Выбрать главу

Ничего восторженного, нарочито пафосного не было в их чтении, их исполнение приближалось к романсу, к народной песне. Иногда это даже подчеркивалось музыкальным сопровождением (гитара у Безыменского, гармонь у Жарова). Как будто поэт читает свои стихи на дружеской вечеринке — нет ничего специфически эстрадного, нарочито внешне выразительного. Все просто, почти обыденно.

Совсем по-иному читал свои стихи Иосиф Уткин. Голос его был богат, многообразен, хорошо поставлен, видимо, от природы. На эстраде он был очень эмоционален, слегка восторжен, ярко передавал свои мысли и чувства аудитории. Это были вдохновенные, глубоко поэтические выступления. Они пользовались большим успехом и даже в какой-то мере определили популярность его стихов. Во время выступления он старался передать аудитории свое понимание мира, свои философские раздумья. В исполнении автора стихи порой становились куда глубже, проникновеннее, чем когда мы их читали в книге.

Я, например, впервые по-настоящему понял и оценил его большие поэмы «Повесть о рыжем Мотеле» и «Мое детство», когда услышал их в исполнении автора. Жизненные события в его образной передаче приобретали глубокую философскую направленность. Он как бы заставлял слушателя напряженно мыслить. Глубокая мысль, воплощенная в поэтической форме и лирически окрашенная, вела слушателя за собой.

Михаил Светлов обычно очень смущался, когда выступал с чтением своих стихов. Он не был прирожденным оратором. Начинал он читать неуверенно, сбивался с тона, и только постепенно, как-то вдохновляясь, овладевал вниманием аудитории. Его чтение, построенное на разговорных интонациях, было исполнено лирической глубины. Постепенно он очаровывал слушателя тонкой иронией, своеобразной, лирической, «светловской». Особенности его поэтической мысли воспринимались не сразу. В манере чтения, как и в самих стихах, Светлов был оригинальным, неповторимым. Я это особенно остро почувствовал, когда слышал в его исполнении такие популярные, всем известные вещи, как «Каховка» и «Гренада». Новые грани этих хорошо известных стихов обнаруживались перед слушателем, раскрывались новые лирические пласты, новые темы, не замеченные при чтении этих произведений в книге. С тонкой иронией и в то же время сохраняя полную серьезность, читал поэт свои многочисленные юмористические стихи и эпиграммы.

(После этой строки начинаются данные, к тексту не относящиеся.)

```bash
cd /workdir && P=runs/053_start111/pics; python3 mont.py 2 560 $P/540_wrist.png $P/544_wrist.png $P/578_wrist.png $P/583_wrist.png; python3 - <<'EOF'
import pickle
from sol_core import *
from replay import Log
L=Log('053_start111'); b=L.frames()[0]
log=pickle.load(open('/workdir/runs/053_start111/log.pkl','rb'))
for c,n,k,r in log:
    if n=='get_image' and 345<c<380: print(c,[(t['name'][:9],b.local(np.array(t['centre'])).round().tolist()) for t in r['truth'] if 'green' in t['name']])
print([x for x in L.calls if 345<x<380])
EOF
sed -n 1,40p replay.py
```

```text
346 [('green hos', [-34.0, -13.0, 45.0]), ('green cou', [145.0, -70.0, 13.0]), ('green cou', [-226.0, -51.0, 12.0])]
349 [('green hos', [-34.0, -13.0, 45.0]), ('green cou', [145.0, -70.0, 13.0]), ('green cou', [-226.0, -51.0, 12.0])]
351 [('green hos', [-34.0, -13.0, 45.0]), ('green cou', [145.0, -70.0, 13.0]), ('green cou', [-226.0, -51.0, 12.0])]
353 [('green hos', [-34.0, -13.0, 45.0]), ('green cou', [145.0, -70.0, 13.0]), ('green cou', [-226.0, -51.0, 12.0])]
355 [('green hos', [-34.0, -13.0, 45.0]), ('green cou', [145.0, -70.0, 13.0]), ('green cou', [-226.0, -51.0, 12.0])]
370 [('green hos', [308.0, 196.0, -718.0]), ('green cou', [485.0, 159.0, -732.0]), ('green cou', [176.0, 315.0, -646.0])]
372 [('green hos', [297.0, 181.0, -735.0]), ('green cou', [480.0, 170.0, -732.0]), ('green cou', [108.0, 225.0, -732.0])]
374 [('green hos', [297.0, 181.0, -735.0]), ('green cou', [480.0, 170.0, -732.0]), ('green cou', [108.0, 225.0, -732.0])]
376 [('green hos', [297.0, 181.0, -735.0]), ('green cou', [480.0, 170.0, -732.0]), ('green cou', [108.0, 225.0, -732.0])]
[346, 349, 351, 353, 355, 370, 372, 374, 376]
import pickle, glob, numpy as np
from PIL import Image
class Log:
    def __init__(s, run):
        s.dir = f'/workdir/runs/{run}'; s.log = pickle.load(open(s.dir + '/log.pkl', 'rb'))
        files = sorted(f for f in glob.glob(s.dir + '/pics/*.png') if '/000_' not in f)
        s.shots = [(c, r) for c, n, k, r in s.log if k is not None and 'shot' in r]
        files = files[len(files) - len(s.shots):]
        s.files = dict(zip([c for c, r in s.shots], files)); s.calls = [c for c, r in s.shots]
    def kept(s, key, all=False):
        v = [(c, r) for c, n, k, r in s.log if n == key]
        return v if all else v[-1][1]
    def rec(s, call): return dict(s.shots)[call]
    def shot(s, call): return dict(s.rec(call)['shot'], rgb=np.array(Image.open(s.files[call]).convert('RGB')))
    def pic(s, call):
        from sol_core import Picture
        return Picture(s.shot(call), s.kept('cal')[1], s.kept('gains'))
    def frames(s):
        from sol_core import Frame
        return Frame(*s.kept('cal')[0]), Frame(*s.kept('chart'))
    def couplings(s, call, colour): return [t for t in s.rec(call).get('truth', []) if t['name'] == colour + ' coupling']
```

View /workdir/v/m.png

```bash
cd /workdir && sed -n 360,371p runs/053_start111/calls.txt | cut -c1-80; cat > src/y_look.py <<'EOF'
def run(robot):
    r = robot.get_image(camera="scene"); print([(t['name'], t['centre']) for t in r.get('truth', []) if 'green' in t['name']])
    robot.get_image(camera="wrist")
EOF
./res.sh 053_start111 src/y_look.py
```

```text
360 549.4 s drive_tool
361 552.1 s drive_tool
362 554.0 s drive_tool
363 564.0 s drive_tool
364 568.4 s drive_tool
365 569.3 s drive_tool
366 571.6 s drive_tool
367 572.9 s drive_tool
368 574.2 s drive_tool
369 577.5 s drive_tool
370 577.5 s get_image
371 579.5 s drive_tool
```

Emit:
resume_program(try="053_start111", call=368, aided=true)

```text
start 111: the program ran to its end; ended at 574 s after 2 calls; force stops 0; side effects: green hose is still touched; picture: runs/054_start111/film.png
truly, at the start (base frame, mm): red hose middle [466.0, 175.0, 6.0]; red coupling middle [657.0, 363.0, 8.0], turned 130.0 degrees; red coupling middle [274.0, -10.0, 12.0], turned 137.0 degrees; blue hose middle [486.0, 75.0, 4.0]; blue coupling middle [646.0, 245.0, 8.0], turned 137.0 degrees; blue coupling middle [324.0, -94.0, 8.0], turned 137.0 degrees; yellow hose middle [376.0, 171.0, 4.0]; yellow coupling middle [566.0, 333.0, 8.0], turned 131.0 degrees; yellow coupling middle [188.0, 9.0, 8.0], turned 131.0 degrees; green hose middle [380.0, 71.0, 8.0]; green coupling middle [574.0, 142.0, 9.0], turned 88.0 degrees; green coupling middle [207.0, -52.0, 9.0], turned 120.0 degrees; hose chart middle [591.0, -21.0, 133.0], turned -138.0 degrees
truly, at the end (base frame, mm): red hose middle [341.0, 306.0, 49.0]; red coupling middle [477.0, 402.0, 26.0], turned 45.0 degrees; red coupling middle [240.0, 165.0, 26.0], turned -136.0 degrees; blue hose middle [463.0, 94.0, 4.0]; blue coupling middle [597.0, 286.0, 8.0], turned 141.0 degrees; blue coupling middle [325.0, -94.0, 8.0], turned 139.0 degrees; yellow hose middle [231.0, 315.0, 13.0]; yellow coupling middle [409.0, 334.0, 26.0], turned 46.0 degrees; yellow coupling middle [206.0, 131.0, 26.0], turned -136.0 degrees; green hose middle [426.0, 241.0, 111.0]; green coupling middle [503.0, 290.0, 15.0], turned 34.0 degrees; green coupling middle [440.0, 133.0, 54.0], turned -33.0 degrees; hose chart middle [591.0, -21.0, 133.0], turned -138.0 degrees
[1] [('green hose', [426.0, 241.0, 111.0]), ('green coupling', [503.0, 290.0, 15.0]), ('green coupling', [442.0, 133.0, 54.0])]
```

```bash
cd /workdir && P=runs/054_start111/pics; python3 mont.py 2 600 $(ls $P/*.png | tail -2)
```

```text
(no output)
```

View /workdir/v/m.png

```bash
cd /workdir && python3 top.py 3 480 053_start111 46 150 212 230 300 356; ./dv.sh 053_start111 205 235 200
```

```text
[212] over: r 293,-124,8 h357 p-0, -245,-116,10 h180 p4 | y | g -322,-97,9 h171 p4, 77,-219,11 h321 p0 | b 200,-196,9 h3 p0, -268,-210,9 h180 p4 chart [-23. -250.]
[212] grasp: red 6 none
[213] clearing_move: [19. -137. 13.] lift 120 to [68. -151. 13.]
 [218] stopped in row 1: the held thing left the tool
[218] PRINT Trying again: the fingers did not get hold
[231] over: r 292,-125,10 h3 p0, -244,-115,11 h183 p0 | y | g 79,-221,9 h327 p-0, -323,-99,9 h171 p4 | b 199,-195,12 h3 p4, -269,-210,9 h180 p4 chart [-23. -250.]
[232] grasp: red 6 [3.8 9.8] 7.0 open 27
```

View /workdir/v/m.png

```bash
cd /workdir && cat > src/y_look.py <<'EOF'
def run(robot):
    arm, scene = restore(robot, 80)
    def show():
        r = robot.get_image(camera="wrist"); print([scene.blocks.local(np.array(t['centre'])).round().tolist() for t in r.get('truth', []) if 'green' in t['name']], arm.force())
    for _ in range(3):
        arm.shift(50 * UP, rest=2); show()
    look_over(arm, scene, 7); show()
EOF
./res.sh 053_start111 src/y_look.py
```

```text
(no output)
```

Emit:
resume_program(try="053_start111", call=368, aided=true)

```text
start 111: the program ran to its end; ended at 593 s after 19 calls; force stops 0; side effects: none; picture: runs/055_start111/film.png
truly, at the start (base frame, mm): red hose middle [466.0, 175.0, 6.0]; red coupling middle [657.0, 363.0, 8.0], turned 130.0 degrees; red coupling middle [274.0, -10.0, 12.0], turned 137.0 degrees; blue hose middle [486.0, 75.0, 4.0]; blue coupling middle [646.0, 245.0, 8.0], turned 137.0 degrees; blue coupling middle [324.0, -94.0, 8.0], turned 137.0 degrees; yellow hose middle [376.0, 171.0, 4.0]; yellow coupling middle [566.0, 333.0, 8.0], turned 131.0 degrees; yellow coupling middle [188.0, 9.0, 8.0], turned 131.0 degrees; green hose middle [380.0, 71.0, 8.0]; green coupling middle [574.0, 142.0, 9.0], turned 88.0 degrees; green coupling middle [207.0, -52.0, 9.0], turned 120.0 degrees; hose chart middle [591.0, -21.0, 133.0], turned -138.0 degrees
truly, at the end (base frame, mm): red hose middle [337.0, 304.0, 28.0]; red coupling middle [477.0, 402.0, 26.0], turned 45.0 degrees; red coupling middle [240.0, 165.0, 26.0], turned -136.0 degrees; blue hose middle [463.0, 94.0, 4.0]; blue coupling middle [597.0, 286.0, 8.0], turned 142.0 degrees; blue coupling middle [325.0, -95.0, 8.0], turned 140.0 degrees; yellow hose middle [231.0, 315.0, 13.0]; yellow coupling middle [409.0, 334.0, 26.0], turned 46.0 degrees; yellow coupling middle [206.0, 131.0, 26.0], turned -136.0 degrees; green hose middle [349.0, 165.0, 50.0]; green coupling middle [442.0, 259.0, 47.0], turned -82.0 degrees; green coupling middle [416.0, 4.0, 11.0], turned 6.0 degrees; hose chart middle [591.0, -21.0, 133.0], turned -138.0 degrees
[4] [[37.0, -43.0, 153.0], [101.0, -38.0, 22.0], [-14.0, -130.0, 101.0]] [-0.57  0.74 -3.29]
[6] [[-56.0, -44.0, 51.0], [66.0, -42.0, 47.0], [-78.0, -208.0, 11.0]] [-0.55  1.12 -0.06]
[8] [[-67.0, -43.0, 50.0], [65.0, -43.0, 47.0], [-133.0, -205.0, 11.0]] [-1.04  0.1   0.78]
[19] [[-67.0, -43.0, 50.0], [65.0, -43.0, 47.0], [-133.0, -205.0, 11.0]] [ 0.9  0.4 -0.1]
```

В первые годы революции в Москве и в других городах стали возникать литературные кафе, которые являлись как бы постоянными площадками для поэтических выступлений. Здесь немало было шумных деклараций, выступали в большинстве второразрядные поэты. Обычно это было чтение «с завыванием» или игра словами. Недаром слушали этих поэтов не так уж охотно. Правда, иногда выступали здесь виртуозы словесного жонглирования, которые могли поразить и огорошить бедного слушателя. Кто помнит сейчас таких поэтов, как Александр Кусиков или Вадим Шершеневич? А они ведь имели тогда большой успех. Это были ловкие «иллюзионисты» слова. Умением читать стихи, огорошивая, а не убеждая слушателя, отличались многие представители имажинистов. Большинство их стихов представляло собой нагромождение вымученных образов и картин.

Посетители этих кафе уставали от словесной игры и рады были послушать что-нибудь осмысленное, содержательное. Я помню, как в одном из поэтических кафе Вера Инбер прочла свою поэму и имела большой успех, хотя читала робко и не очень совершенно. Но поэма заинтересовала своим сюжетным развитием, своим драматизмом, социальным содержанием («Поэма о рубашке»).

Я нередко наблюдал, как серьезные и талантливые поэты постепенно отходили от внешней словесной игры. Не только творчество, но и сама манера чтения менялись, приобретали новые особенности, приближались к жизненной правде. Несколько раз, в разные годы, я слышал исполнение Сельвинским его поэмы «Улялаевщина». Когда-то, в начале двадцатых годов, это был фейерверк звуков, мастерская звуковая игра. Совсем по-иному он читал эту поэму через несколько лет. Острая, оригинальная форма оставалась, но основой чтения была передача внутреннего смысла поэмы, ее образов, характерных примет эпохи. Теперь поэма звучала сильнее, убедительнее.

Николая Асеева я слышал только в его ранние годы. Я запомнил исключительную музыкальность его чтения, лучше других поэтов он чувствовал скрытую музыку слова.

Борис Пастернак редко выступал на поэтических вечерах. Я был на его авторском вечере в одном из московских театров — и почти не узнал хорошо знакомых стихов в авторском исполнении. Куда исчезла их условность, отвлеченность?